County Engineer Dave Grove said the issue could have been easily resolved. “Camp Wapello could have given Mr. (Ronny) Wilson a key to the gate to check his fences once in a while,” said Grove. “But Stodgill wouldn’t do that. So we (the county) closed the road on Feb. 3.”
The vacated road was split down the middle, giving half the property to Camp Wapello and the other half to Wilson.
With the road closed, Wilson contacted the engineer and attorney about marking the property to build a fence down the center of the road. “The county engineer marked the center of the road,” said Wilson. “But somebody came out and bladed out the marks. We had to call them again and have them mark it a second time. This time, we put up the fence.”
Giving Wilson a key to the gate would have solved the problem. Stogdill says it wouldn’t have. Instead, it would have created huge liability issues.
“Unlimited access with a key was not an option,” said Stogdill. “The camp’s association with the Boy Scouts and other organizations is one of the reasons Wilson couldn’t be given a key to the entrance gate.
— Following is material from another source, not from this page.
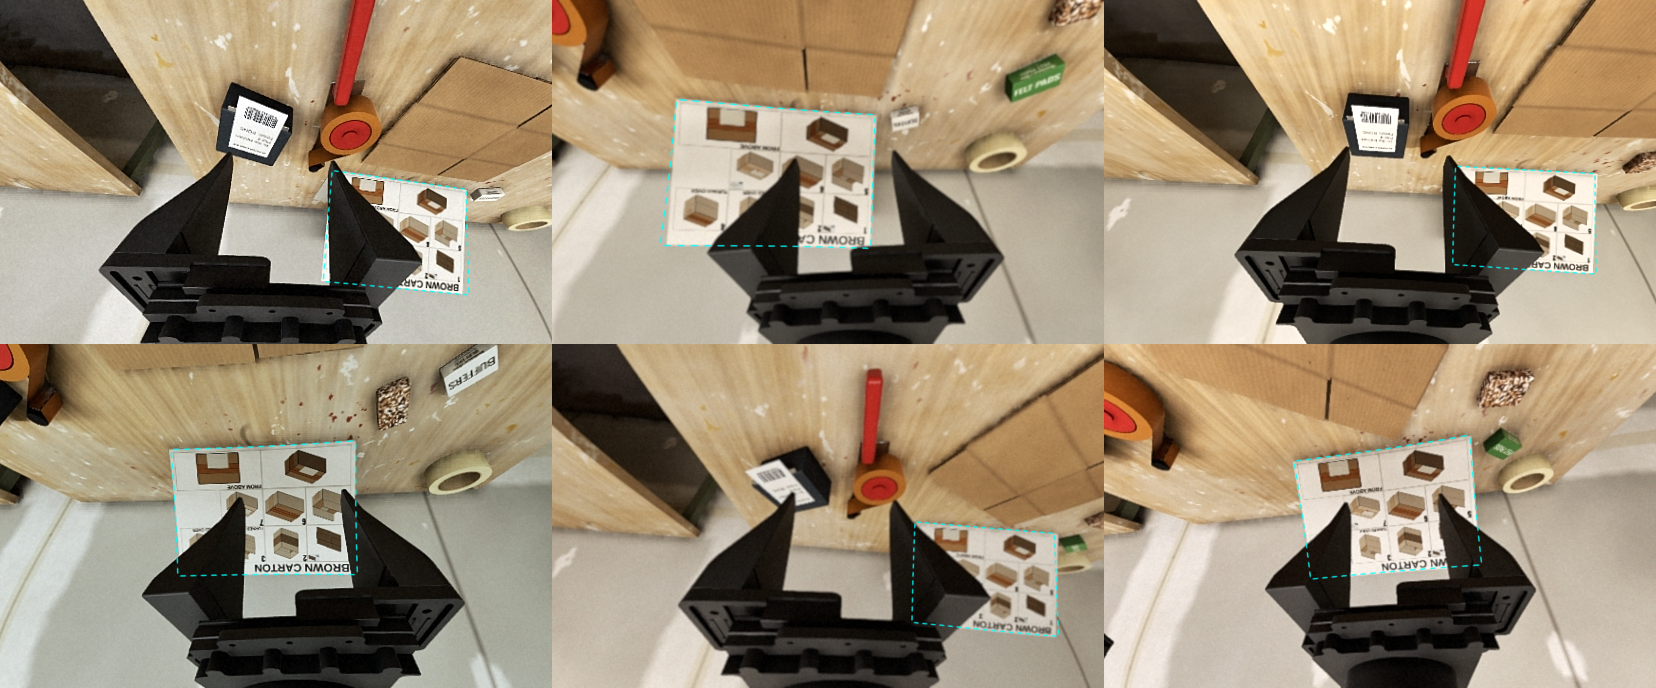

The whole premise behind Boys Scouts is that you give us your child and you know that they would be in a protected environment. As soon as we starting giving keys to everybody, our agreement with Boy Scouts, and others, is null and void. Plus, those people coming in, we’re liable for their actions.”
With Wilson building a fence that blocks access through the camp’s entrance, Camp Wapello’s owners are scrambling to deal with the hardship the vacated road has placed upon them.